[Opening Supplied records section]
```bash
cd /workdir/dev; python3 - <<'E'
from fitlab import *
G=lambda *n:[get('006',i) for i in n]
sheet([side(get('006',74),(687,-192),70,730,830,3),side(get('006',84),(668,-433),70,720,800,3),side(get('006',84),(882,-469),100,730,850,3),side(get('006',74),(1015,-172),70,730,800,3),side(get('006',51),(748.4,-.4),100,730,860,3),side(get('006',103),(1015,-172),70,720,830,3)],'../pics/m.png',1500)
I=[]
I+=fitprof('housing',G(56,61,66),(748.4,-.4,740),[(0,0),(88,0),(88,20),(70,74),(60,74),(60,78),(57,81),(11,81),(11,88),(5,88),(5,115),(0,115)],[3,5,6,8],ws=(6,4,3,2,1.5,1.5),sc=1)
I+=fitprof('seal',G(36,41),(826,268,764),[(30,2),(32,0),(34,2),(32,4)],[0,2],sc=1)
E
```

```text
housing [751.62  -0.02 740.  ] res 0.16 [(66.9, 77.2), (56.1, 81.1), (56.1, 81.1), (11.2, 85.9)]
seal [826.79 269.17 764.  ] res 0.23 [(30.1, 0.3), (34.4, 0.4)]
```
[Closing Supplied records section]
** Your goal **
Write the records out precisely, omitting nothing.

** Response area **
```bash
cd /workdir/dev; python3 - <<'E'
from fitlab import *
G=lambda *n:[get('006',i) for i in n]
sheet([side(get('006',74),(687,-192),70,730,830,3),side(get('006',84),(668,-433),70,720,800,3),side(get('006',84),(882,-469),100,730,850,3),side(get('006',74),(1015,-172),70,730,800,3),side(get('006',51),(748.4,-.4),100,730,860,3),side(get('006',103),(1015,-172),70,720,830,3)],'../pics/m.png',1500)
I=[]
I+=fitprof('housing',G(56,61,66),(748.4,-.4,740),[(0,0),(88,0),(88,20),(70,74),(60,74),(60,78),(57,81),(11,81),(11,88),(5,88),(5,115),(0,115)],[3,5,6,8],ws=(6,4,3,2,1.5,1.5),sc=1)
I+=fitprof('seal',G(36,41),(826,268,764),[(30,2),(32,0),(34,2),(32,4)],[0,2],sc=1)
E
```

```text
housing [751.62  -0.02 740.  ] res 0.16 [(66.9, 77.2), (56.1, 81.1), (56.1, 81.1), (11.2, 85.9)]
seal [826.79 269.17 764.  ] res 0.23 [(30.1, 0.3), (34.4, 0.4)]
```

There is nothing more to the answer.